Even now, all these years later.
‘‘You didn’t
know what they were going to do,’’ Doctor Grunwald had insisted. “You didn’t
know.”
“No,” Jerry had
told him. “But I didn’t question it, either. My sin was that I didn’t even
question it.”
He went into
the kitchen. It was narrow, tiled in blue, and it bore all the hallmarks of a
man living alone. The catsup bottles were still on the table after this
morning’s breakfast, the counter beneath the toaster was strewn with crumbs,
and the pans that hung underneath the wall cupboards had only been scoured in
the middle, where it was essential. He opened the huge refrigerator and took
out a pack of bologna sausage. He didn’t really feel hungry after hearing about
Sherry Cantor, but he knew that he would need the energy if he was going to
take David out this afternoon.
He started to
build himself a sandwich, with bologna and sliced pickle. He tried not to think
about that hot day, thirty-four years ago, when he had first realized the
enormity of what he had done. A radio was playing “You Don’t Bring Me Flowers”

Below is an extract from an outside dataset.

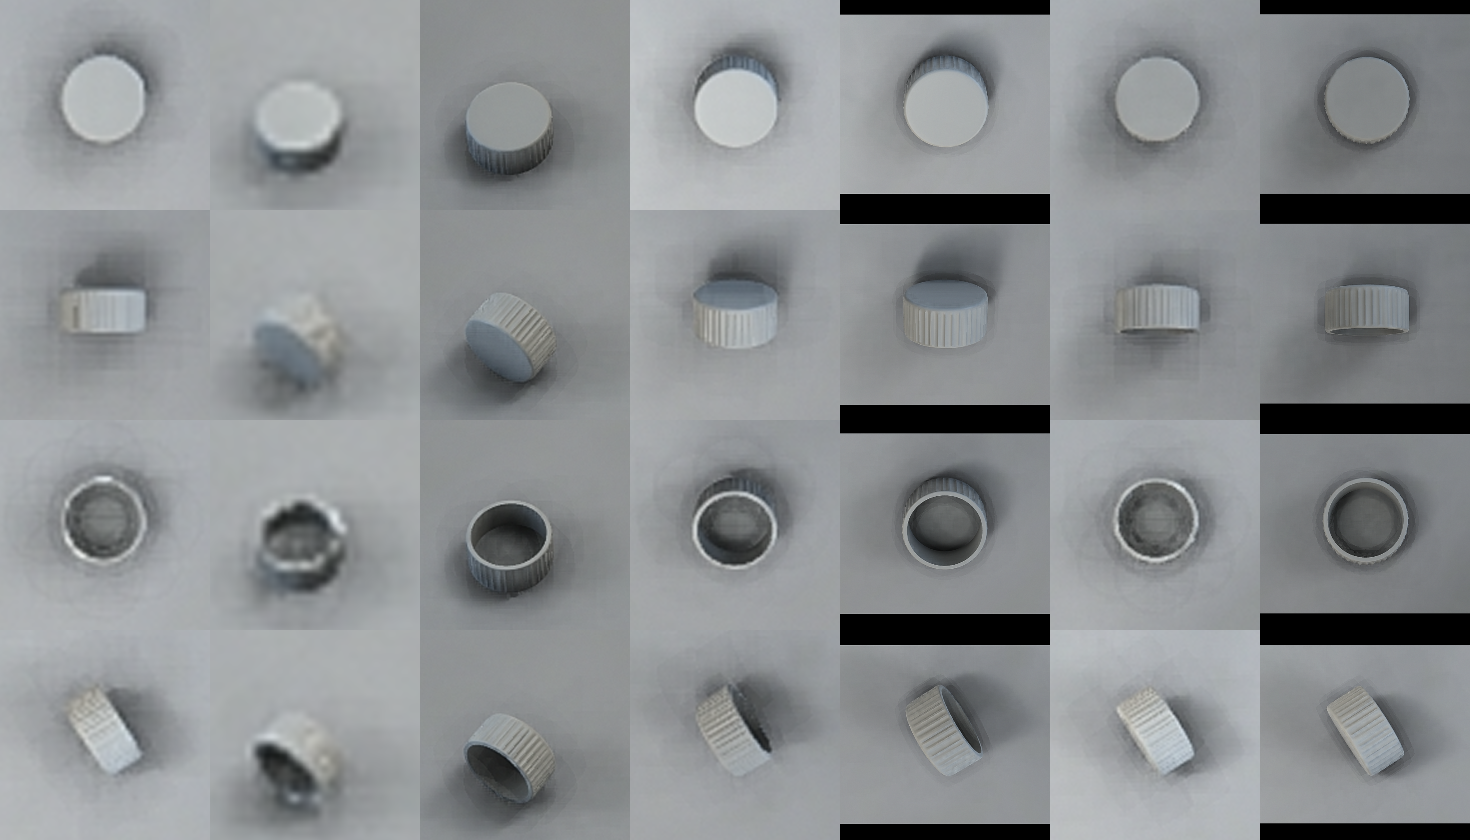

somewhere outside, and he raised his eyes and looked out of the kitchen window
toward the street.
A man in a
white wide-brimmed hat and a white suit was standing not far away from Jerry’s
gate.
Spanish, maybe, or Mexican.
Although the shadow of the
midday sun obscured his face, the man appeared to be looking up toward the
house. His hands were pushed deeply into the pockets of his coat, and he was smoking
a cigarette. There was something about him that was oddly unsettling, as if he
were a leftover from some black-and-white private-eye movie of the 1950’s.